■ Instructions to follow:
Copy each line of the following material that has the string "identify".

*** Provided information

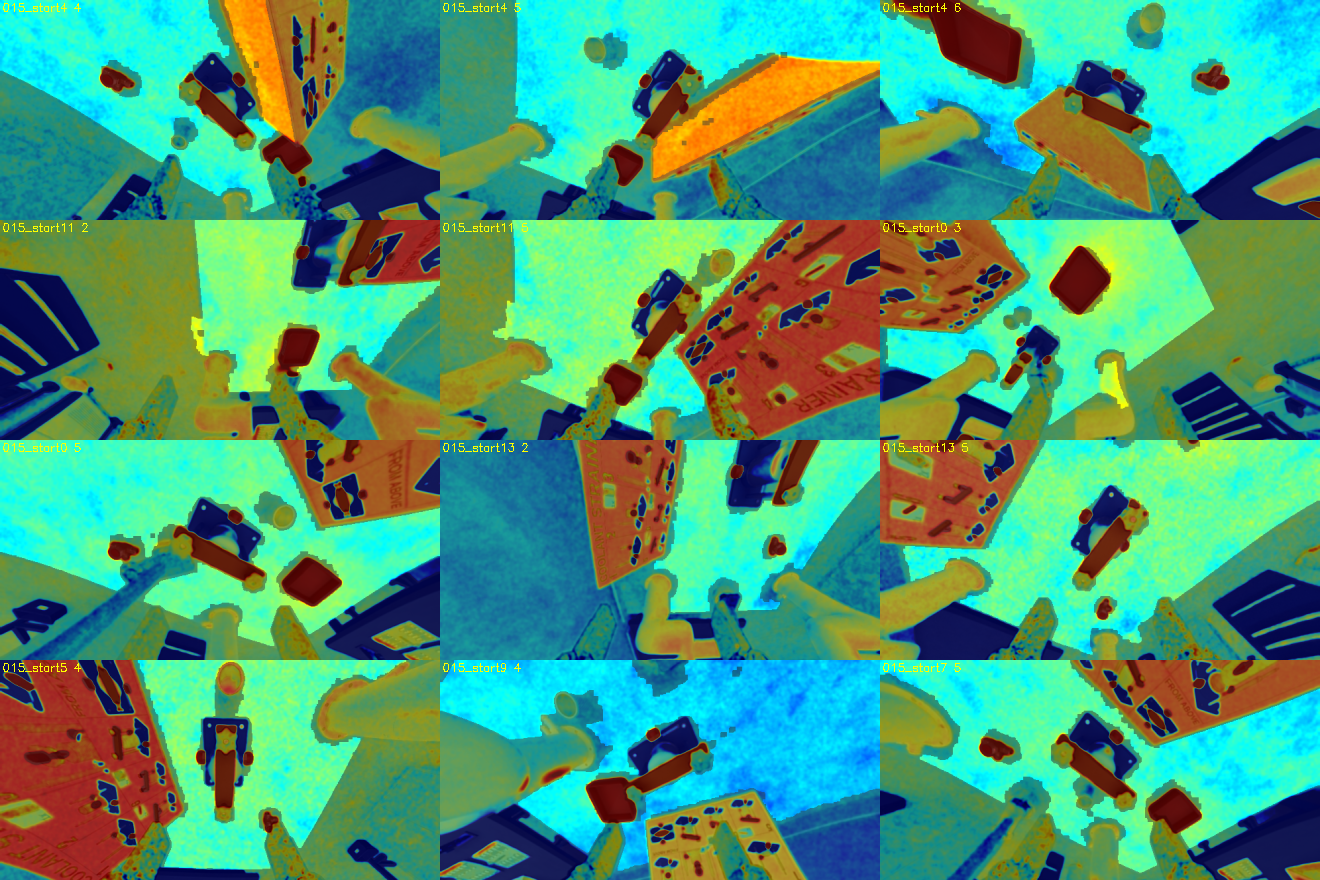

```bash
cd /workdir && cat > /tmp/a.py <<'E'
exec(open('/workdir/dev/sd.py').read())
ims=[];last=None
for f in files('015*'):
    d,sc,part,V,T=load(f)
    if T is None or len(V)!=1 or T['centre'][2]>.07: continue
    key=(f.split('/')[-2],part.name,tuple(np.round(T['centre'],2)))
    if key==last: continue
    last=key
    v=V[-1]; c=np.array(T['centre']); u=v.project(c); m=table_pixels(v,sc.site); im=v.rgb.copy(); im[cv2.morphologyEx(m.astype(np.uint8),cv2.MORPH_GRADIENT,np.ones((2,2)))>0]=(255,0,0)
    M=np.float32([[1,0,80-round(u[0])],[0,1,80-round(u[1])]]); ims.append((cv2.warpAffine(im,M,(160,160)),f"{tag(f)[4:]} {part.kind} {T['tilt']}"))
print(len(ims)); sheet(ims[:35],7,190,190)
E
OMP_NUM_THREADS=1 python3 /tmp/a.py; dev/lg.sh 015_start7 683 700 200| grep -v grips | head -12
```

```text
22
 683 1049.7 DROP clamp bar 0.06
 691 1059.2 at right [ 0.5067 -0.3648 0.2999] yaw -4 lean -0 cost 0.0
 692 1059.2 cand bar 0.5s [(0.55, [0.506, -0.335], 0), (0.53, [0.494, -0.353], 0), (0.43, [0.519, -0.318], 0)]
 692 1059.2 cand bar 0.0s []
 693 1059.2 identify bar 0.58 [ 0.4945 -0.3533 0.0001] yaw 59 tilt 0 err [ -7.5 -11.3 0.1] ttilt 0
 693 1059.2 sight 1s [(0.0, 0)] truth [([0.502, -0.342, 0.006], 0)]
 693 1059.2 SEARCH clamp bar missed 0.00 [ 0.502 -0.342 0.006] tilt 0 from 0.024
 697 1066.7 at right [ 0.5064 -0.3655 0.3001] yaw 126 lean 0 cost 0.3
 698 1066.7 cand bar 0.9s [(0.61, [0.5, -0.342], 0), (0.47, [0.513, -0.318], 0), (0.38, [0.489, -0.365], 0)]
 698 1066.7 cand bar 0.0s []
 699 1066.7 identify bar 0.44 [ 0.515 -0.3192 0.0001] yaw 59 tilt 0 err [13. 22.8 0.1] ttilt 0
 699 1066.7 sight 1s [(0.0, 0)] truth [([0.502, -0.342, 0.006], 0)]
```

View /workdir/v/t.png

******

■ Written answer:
 693 1059.2 identify bar 0.58 [ 0.4945 -0.3533 0.0001] yaw 59 tilt 0 err [ -7.5 -11.3 0.1] ttilt 0
 699 1066.7 identify bar 0.44 [ 0.515 -0.3192 0.0001] yaw 59 tilt 0 err [13. 22.8 0.1] ttilt 0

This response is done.